ダーウインおよび彼の後継者たちは、目を見張るような統計学的ありえなさと、設計されたようにしか見えない生物が、単純な発端からいかにして、ゆっくりと段階を経ながら進化してきたかを示してきた。生物に見られる設計(デザイン)という錯覚はまさに錯覚でしかない
もし、この章での議論が受け入れられれば、宗教の事実上の根拠ー神がいるという仮説ーはもちこたえることができない。神はほぼまちがいなく存在しない。
科学者らしい見事な啖呵をきりますねぇ。かっこいい!
「多様性」という祭壇に、宗教的伝統の多様性を保存するという名目で誰かを、とくに子供を生け贄に捧げることについては、なにかしら愕然とするほど尊大であると同時に、非人間的なものがある。
小さな子供がいずれかの特定の宗教に属しているというラベルを貼られているのを耳にしたときに、私たちの誰もが顔をしかめるようであるべきだと、私は思うのだ。
補足が必要ですね。筆者は「カトリック教徒の子供」「ユダヤ教徒の子供」といった宗教的ラベルを子供に貼り付けるのは間違いだと。それは4歳の子供に「ケインズ主義者の子供」「マルクス主義者の子供」とキャプションを打つのと何ら変わらないことなんだよと。なんて的確な喩え。

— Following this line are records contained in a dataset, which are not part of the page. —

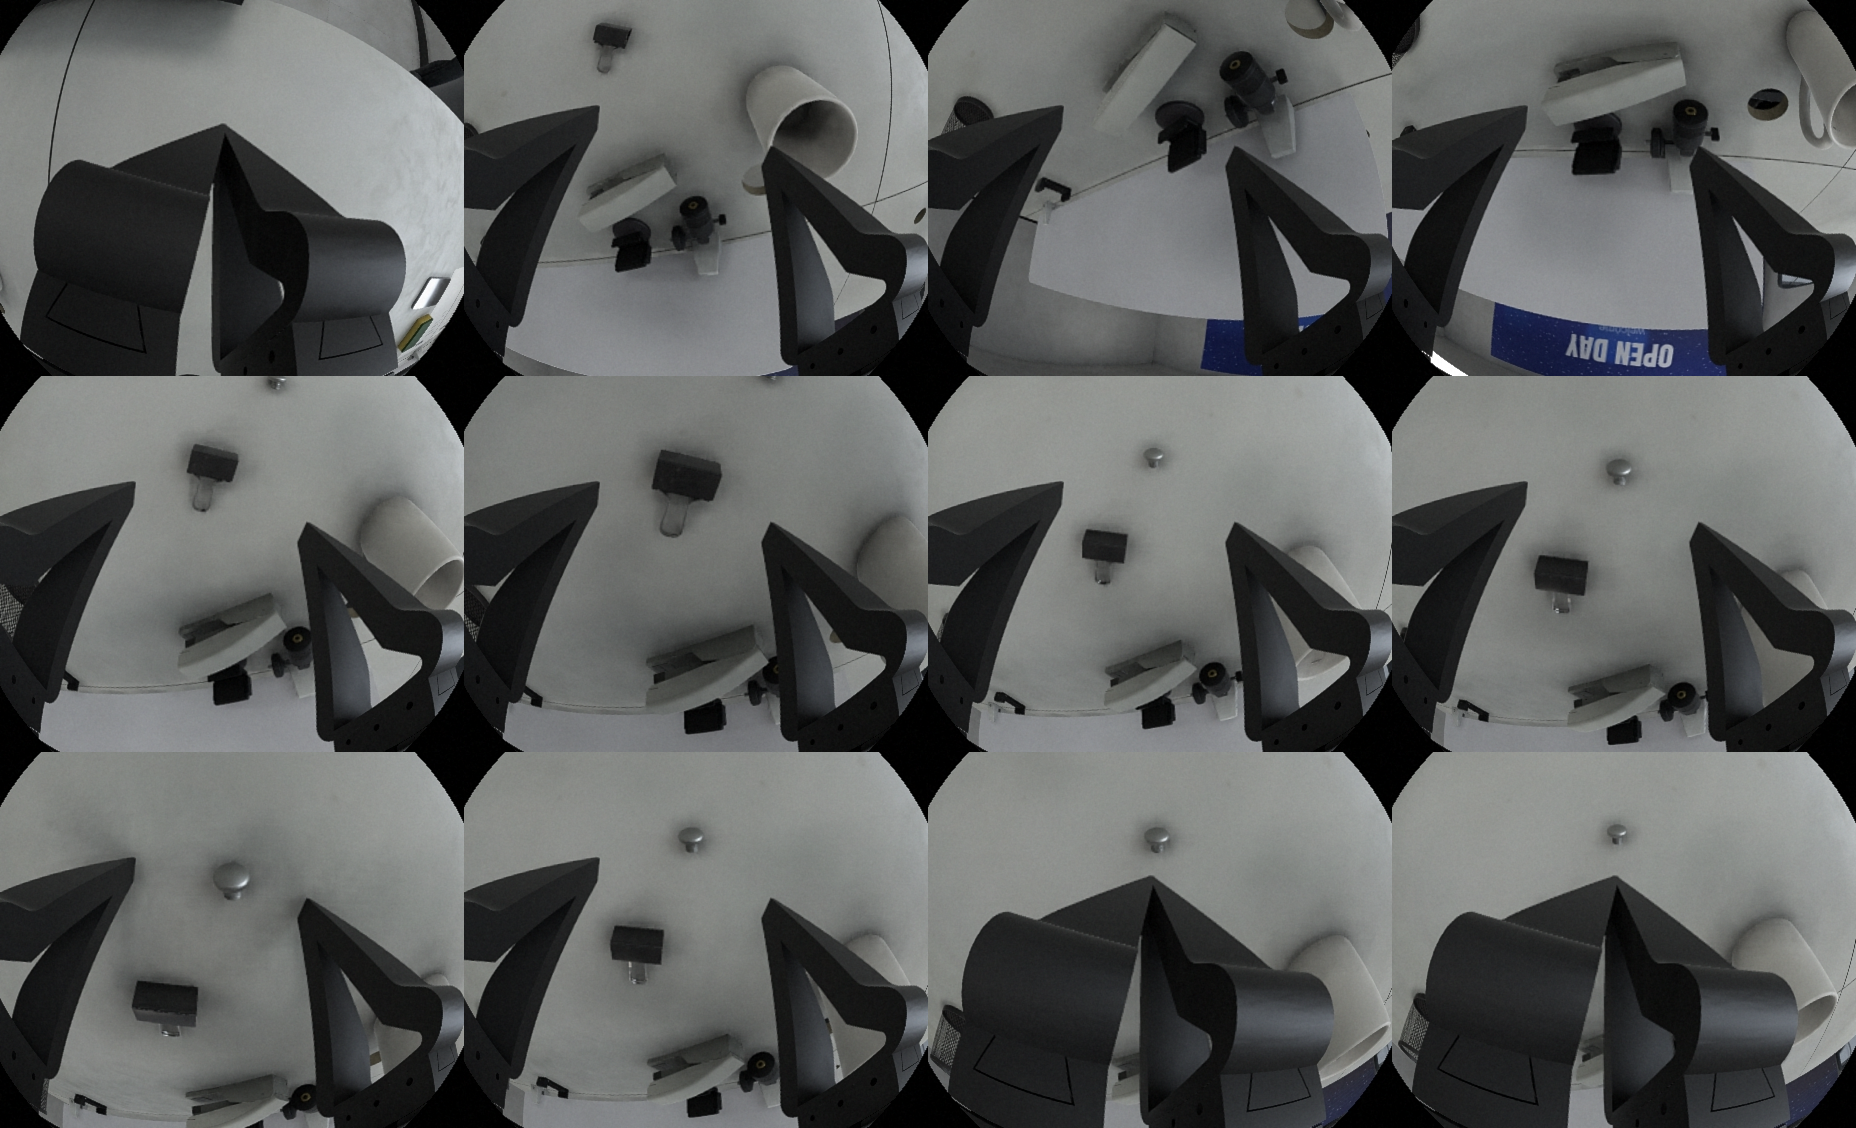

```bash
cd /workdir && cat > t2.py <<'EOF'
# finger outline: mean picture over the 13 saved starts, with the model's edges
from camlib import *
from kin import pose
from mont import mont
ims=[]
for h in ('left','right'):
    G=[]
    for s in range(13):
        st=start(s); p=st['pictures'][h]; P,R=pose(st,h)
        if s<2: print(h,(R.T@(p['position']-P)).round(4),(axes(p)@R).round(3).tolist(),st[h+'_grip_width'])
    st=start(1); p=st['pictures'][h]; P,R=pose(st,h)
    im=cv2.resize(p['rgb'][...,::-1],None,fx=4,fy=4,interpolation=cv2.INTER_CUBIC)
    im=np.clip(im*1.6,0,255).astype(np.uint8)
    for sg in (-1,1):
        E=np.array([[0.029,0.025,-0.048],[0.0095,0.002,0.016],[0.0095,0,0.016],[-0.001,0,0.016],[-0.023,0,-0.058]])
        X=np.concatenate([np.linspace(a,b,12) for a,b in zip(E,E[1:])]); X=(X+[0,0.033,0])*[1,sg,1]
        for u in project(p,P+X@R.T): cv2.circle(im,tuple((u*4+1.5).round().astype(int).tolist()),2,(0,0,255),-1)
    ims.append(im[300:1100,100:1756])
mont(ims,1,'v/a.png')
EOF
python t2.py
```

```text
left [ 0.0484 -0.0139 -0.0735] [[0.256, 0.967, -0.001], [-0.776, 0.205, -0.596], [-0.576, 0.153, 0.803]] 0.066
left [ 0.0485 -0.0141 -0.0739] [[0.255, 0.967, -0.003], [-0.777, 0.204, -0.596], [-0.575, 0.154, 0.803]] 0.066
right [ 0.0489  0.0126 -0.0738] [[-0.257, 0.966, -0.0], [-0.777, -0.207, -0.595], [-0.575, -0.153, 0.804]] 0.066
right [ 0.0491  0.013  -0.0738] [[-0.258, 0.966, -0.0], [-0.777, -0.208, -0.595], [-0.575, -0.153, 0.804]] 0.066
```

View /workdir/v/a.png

全ての子供は「~教徒の子供」という呼び方ではなく、「~教徒の親を持つ子供」だと呼ばれるべきだと。宗教とは、物事を自分で決められるようになってから、選んだり拒絶したりできるものだと教えなくてはならないのだと。
失敗した。もっと早く読んでおくべき本でした。
最後にアインシュタインの美しい名言を孫引き。
私は人格神を想像しようとは思わない。世界の構造が私たちの不完全な五感で察知することを許してくれる範囲で、その前に立ち、畏怖の念に打たれるだけで十分だ。